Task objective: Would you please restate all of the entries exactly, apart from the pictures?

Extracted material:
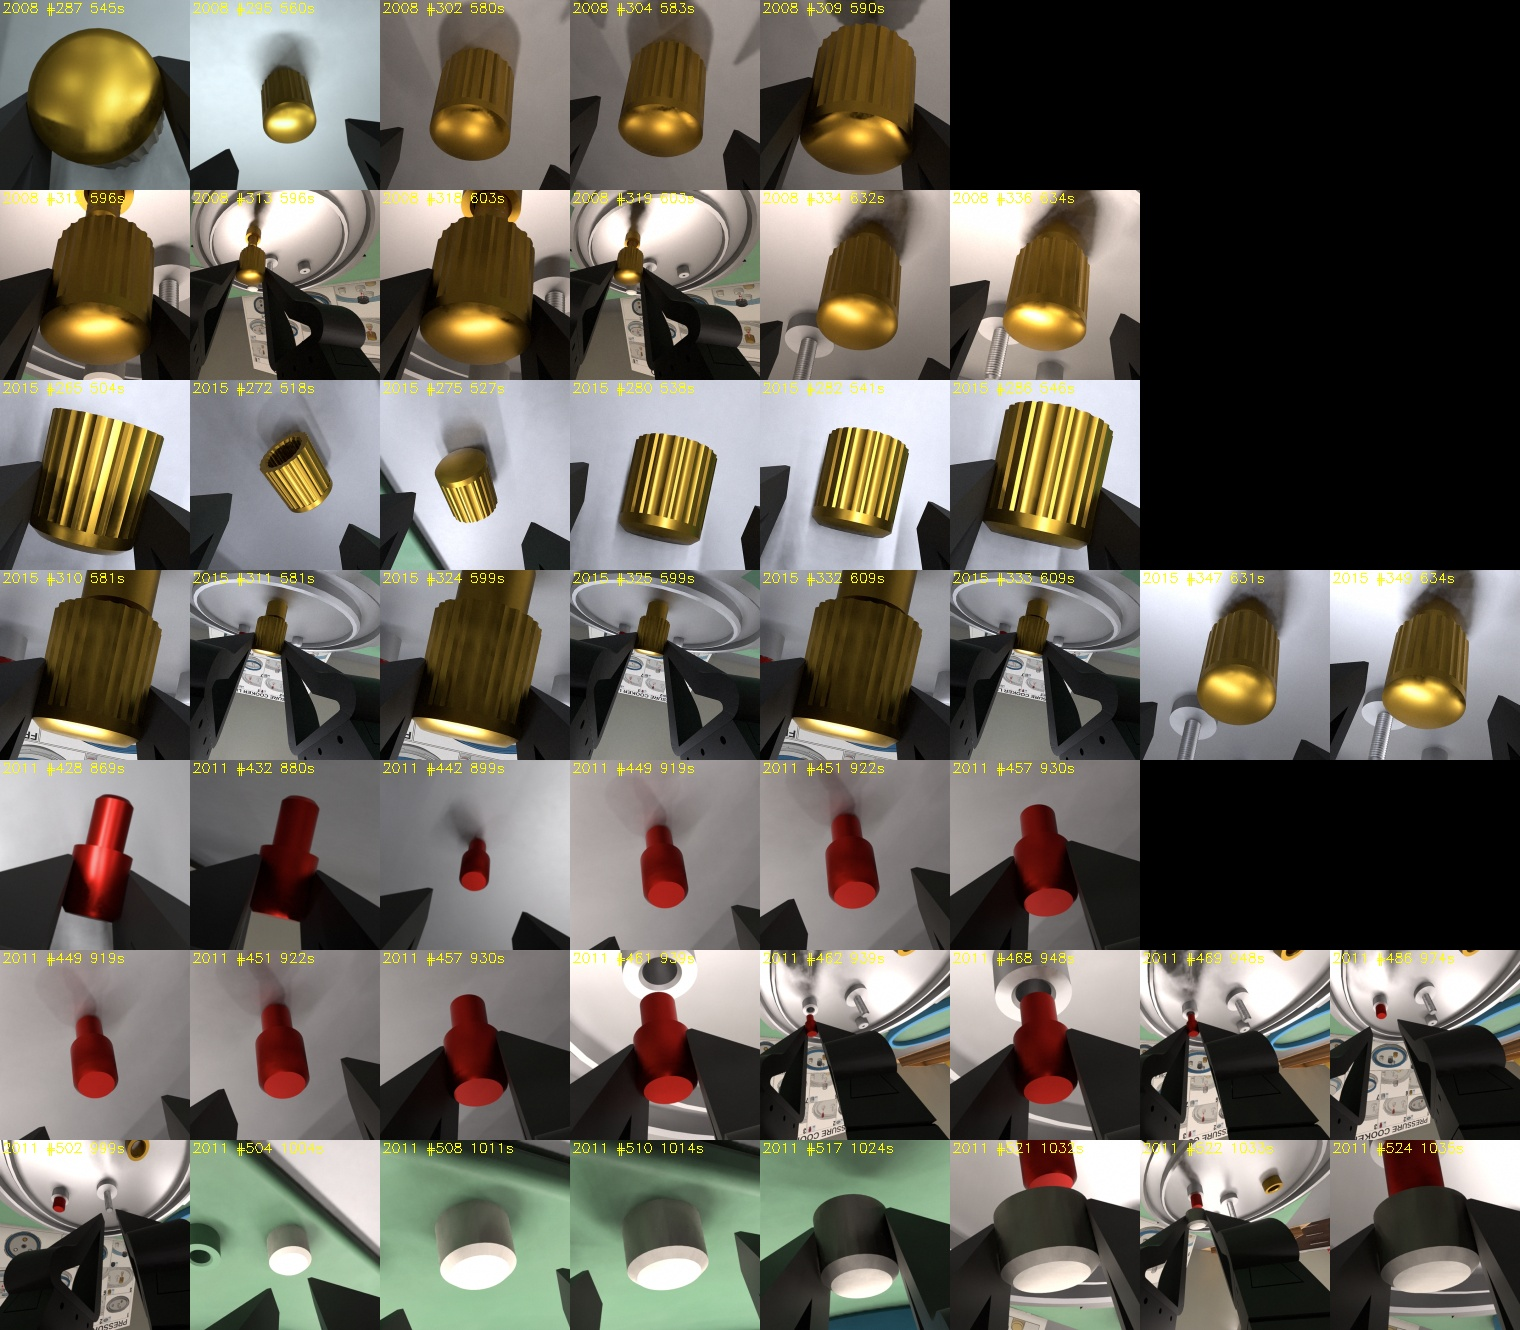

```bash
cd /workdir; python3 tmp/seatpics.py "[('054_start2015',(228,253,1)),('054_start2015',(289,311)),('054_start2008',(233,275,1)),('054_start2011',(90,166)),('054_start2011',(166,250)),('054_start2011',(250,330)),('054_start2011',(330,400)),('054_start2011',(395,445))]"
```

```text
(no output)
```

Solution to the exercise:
```bash
cd /workdir; python3 tmp/seatpics.py "[('054_start2015',(228,253,1)),('054_start2015',(289,311)),('054_start2008',(233,275,1)),('054_start2011',(90,166)),('054_start2011',(166,250)),('054_start2011',(250,330)),('054_start2011',(330,400)),('054_start2011',(395,445))]"
```

```text
(no output)
```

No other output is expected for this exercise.